The study also showed that the technique has use for the clinical interpretation of genes that have known variation in the human population but where the effect of that variation on susceptibility to common polygenic diseases is not well known. In addition to BRCA, Doench pointed to the cholesterol receptor gene LDLR as an example.
The approach can be used to identify gain-of-function and loss-of-function variants, and to screen variants across many genes in parallel to determine their contribution to a common phenotype, the researchers said. That would lead to the creation of look-up tables that connect sequence variation and gene function, even if a variant has yet to be observed clinically.
While in the case of most diseases, loss-of-function variants are more common, gain-of-function variants are just as important to characterize, Doench said. In the case of BRCA1 variation, for example, knowing whether a variant is causing a loss of function or whether BRCA1 is still active can help a clinician determine whether or not to treat a patient with a PARP inhibitor. "So it affects multiple levels of clinical decision making," he said. "Characterizing variants is going to be very valuable."

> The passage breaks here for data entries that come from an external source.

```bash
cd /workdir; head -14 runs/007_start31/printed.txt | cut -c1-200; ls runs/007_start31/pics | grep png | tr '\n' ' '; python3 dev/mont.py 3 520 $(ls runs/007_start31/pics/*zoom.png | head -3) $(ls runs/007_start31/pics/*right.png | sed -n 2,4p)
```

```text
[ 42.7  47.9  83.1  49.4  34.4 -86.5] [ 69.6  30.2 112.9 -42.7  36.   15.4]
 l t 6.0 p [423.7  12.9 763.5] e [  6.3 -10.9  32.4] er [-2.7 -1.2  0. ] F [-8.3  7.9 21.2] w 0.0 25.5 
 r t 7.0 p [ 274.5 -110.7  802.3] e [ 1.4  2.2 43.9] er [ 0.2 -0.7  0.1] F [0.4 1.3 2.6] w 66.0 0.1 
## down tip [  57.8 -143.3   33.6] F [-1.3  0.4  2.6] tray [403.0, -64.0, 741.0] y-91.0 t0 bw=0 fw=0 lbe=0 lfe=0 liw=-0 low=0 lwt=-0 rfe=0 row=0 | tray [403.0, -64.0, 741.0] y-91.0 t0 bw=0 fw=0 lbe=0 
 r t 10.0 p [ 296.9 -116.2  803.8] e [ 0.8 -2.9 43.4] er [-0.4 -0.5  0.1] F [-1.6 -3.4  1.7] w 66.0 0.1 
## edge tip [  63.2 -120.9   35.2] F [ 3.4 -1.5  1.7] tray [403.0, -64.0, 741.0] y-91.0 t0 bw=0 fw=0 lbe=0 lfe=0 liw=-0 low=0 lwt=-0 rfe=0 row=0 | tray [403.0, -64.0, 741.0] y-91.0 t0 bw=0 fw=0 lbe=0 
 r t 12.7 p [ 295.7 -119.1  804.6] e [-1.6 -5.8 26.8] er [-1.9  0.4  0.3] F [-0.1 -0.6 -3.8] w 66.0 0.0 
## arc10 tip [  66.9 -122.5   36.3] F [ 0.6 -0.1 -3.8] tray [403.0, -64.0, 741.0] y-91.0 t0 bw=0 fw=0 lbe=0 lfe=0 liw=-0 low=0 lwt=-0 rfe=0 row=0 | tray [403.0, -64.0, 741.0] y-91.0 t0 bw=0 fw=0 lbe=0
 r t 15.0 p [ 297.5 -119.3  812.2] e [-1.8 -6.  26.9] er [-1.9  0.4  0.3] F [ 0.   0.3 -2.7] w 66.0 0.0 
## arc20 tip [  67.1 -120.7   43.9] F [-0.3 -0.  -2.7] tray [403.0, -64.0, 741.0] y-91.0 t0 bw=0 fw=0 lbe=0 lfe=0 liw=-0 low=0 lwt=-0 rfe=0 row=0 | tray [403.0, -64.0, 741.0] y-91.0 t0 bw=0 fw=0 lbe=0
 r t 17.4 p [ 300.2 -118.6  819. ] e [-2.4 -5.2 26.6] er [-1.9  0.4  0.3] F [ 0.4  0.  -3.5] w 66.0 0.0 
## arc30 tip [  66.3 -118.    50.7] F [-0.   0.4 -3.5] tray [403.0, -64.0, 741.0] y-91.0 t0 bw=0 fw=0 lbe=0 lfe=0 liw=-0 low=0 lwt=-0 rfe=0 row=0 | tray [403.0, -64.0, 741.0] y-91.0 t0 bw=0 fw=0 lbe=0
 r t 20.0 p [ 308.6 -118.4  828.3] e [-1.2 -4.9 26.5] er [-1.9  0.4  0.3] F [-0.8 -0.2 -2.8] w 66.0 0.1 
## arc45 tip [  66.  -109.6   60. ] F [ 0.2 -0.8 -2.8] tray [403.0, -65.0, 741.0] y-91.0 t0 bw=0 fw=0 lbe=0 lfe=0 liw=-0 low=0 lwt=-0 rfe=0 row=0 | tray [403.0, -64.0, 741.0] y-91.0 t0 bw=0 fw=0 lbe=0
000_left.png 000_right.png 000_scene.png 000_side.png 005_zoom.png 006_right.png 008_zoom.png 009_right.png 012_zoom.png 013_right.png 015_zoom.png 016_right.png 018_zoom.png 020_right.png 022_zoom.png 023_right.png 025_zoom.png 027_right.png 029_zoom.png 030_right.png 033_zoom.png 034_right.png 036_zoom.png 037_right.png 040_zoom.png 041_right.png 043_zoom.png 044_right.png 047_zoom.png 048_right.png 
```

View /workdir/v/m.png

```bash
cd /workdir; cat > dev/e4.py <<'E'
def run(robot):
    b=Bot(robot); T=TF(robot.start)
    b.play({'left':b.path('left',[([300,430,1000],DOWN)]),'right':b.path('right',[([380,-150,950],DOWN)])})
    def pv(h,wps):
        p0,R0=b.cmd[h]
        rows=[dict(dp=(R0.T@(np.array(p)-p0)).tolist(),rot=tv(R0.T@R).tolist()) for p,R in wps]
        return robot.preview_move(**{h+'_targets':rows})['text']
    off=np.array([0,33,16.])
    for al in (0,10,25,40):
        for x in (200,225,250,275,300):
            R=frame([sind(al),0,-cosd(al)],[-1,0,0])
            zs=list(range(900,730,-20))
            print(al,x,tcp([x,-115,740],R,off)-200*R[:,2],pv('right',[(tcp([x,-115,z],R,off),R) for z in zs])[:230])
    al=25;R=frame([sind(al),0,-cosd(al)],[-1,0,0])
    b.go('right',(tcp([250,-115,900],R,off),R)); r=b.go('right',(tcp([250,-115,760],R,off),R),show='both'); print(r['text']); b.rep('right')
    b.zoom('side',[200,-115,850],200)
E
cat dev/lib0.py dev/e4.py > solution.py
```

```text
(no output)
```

Another advantage to this method is that it could help reduce the number of variants of unknown significance that currently exist in clinical databases. One of the biggest challenges in assessing how significant a genetic variant is to human health is finding the right model system to test its function, Doench said. BRCA1 can be assessed through a simple growth assay in the lab, but genes involved in immune response, for example, are much harder to model in HeLa cells.
"The good news is that there are still several thousand genes which have a growth effect, so we'll be able to make good headway with a lot of those genes," he said. "But there are absolutely going to be many genes for which we need better assay systems to say, 'Is this gene functional? Is this variant for this gene functional or not?'"
And while even the base editor approach has limitations, such as which amino acids can be targeted and changed, the technique is an improvement on current methods and gives researchers an additional tool to work with.
And there will likely be even more tools built upon this one in the future. In addition to CBEs, Liu and his colleagues developed an Adenine Base Editor (ABE) in 2017 that is capable of converting A-T base pairs to G-C bases. At the time Doench and his colleagues started their study, ABEs had only recently been developed and the version they were working with wasn't as efficient as they wanted for high-throughput screening. Since then, he said, ABEs have gone through several iterations, and the team is now working with the newest version to develop an ABE-based approach similar to the CBE-based method in the Cell paper.
More recently, Massachusetts General Hospital researchers led by Julian Grünewald and Keith Joung and a second team led by researchers from the Chinese Academy of Sciences independently developed CRISPR base editors that induce targeted DNA transversions, changing C to G in human cells. Doench and his colleagues haven't tried that kind of base editor for this type of screening yet, but they plan to do so.
And finally, they're aiming to try modified versions of Cas9 in order to expand the possible target sequences the enzyme can hit. Wild-type Cas9 is restricted to a protospacer adjacent motif (PAM) of NGG, narrowing which bases it can target in the genome. But certain groups — including researchers at the Broad; the University of California, Berkeley; and Mass General — are evolving or engineering new versions of Cas9 to have more relaxed PAM requirements or to be nearly PAM-less, and these Cas9 orthologs are already being used to improve the targeting abilities of base editors.
"Using these base editors with those more targetable Cas9 versions is already the direction we're going in, and we're certainly very excited about that," Doench said.